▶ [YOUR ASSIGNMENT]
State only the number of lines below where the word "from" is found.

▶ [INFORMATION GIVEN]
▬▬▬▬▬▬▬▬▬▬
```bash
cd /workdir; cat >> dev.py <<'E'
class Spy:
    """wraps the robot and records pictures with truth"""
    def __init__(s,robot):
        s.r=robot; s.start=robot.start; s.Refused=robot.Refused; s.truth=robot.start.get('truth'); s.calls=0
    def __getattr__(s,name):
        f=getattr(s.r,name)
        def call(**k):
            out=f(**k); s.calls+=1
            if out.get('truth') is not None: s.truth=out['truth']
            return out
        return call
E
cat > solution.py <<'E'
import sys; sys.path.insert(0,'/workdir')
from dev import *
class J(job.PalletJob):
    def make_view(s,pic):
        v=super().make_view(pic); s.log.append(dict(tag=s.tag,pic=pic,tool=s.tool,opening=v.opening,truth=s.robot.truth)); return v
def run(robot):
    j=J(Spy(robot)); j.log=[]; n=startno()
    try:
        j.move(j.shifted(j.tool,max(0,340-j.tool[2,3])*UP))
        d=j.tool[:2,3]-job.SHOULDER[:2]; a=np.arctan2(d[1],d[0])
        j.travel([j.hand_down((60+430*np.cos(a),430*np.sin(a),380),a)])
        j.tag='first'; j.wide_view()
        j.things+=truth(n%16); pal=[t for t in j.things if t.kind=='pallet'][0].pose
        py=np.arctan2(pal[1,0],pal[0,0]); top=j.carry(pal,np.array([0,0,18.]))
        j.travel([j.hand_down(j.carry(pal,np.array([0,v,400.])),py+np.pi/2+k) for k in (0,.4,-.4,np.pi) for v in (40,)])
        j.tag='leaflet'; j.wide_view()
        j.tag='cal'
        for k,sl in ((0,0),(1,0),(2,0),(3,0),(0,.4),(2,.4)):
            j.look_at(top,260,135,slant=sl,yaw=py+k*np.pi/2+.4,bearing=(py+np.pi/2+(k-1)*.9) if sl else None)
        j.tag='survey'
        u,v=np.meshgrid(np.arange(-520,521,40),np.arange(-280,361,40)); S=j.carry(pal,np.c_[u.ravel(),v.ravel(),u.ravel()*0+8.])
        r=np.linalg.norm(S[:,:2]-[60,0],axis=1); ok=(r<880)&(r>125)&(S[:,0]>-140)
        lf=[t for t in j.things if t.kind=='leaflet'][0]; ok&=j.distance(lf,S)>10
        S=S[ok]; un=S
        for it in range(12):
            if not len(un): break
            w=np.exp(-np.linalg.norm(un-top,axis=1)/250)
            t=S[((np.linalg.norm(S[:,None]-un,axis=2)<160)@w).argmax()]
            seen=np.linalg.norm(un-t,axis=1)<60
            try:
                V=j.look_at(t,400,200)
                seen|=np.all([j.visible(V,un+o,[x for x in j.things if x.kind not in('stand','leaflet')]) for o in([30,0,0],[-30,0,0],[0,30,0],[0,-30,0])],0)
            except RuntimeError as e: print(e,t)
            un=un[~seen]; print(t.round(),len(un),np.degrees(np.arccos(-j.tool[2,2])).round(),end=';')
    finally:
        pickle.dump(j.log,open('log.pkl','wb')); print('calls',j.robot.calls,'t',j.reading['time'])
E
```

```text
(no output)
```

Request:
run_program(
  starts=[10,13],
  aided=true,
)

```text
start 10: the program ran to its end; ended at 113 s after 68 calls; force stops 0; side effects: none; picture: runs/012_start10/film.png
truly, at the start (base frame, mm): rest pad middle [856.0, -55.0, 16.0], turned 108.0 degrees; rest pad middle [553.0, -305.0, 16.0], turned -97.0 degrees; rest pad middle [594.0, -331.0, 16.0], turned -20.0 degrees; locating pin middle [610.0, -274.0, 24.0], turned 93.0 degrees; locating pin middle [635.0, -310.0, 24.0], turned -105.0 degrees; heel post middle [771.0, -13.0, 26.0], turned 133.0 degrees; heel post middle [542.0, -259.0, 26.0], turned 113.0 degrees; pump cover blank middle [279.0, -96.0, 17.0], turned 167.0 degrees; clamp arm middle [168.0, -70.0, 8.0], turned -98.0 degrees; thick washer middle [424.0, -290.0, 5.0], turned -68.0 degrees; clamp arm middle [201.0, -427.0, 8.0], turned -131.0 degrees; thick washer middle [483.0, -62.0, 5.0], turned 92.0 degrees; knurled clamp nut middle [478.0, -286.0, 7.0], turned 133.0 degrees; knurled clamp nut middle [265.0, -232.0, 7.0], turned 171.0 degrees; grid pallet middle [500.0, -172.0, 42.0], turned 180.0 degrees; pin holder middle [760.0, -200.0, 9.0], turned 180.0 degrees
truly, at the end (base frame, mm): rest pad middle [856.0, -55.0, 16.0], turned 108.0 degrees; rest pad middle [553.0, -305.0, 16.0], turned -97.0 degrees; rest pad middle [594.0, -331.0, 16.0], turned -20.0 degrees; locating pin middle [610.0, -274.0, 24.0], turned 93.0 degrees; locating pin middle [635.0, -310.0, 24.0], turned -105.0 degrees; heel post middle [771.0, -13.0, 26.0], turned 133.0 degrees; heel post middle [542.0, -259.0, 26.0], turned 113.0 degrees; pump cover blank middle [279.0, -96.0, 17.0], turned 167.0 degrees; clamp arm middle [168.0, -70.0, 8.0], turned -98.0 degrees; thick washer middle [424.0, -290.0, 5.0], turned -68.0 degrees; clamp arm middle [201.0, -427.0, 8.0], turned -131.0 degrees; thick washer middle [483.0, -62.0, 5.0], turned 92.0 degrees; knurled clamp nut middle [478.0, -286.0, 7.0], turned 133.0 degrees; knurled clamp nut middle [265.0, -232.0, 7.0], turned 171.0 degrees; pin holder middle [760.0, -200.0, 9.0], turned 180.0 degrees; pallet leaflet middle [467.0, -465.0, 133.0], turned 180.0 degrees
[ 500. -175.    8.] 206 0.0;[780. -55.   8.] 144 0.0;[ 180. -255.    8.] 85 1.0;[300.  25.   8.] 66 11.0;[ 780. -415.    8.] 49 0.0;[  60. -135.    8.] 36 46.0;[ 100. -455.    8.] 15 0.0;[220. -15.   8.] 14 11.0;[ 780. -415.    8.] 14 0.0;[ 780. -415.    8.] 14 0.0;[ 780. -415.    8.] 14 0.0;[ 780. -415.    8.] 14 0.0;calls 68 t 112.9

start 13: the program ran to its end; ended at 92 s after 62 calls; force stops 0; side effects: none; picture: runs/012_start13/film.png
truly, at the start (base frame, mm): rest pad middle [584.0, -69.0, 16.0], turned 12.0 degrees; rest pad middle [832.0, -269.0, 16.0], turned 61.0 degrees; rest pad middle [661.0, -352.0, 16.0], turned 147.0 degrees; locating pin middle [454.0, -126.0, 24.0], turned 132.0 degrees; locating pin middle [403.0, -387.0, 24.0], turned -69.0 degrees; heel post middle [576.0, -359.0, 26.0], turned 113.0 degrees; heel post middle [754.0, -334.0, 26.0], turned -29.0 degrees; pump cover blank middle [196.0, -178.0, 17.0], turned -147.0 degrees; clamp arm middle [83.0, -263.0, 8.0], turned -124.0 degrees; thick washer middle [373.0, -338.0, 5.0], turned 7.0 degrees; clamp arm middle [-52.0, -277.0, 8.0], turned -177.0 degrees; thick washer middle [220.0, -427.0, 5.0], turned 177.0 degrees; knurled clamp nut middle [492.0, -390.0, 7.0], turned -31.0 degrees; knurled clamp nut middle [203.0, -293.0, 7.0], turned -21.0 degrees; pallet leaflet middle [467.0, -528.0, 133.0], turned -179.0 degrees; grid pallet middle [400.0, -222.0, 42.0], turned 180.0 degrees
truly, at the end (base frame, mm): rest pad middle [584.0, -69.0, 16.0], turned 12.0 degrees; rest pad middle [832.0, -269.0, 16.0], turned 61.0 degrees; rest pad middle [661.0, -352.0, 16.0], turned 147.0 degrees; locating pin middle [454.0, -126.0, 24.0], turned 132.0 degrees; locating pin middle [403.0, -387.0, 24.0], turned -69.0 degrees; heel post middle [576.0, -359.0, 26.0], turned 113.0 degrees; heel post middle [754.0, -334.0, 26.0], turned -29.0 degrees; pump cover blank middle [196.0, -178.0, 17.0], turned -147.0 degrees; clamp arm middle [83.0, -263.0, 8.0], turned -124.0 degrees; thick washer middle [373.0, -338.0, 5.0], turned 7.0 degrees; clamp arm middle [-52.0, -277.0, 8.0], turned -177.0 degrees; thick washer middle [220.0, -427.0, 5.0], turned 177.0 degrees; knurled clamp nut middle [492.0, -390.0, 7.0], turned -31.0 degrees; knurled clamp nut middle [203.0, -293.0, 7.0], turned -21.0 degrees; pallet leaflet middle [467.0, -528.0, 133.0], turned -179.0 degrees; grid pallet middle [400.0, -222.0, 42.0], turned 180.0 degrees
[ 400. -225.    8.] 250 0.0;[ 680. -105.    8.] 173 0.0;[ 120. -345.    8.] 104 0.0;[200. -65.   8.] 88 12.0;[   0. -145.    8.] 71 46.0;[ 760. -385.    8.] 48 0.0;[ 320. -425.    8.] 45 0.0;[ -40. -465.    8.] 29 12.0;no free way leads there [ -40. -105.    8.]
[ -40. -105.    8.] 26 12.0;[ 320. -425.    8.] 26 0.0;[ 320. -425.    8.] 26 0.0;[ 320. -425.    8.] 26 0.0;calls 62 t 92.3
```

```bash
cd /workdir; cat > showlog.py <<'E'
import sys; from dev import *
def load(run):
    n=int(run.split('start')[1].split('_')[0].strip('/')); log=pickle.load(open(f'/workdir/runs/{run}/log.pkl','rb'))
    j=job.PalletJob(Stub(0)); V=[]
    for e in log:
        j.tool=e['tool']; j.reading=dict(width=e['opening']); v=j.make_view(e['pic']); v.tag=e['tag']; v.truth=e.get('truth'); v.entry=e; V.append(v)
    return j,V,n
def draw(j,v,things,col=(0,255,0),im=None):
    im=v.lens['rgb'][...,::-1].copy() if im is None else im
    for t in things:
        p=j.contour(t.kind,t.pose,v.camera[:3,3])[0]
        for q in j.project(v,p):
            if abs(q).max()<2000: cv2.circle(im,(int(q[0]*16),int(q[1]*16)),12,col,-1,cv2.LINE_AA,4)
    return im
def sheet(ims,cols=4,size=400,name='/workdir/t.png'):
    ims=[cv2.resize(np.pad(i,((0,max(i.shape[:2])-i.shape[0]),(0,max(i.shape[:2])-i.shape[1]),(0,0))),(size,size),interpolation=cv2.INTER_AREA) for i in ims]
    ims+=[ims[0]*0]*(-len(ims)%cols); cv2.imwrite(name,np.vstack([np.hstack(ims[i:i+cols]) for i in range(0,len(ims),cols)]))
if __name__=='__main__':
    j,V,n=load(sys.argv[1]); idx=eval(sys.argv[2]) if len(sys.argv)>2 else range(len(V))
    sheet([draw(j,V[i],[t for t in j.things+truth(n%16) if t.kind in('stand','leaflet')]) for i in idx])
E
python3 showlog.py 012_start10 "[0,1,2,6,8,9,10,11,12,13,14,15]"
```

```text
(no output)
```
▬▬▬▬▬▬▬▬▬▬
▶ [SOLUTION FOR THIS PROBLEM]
2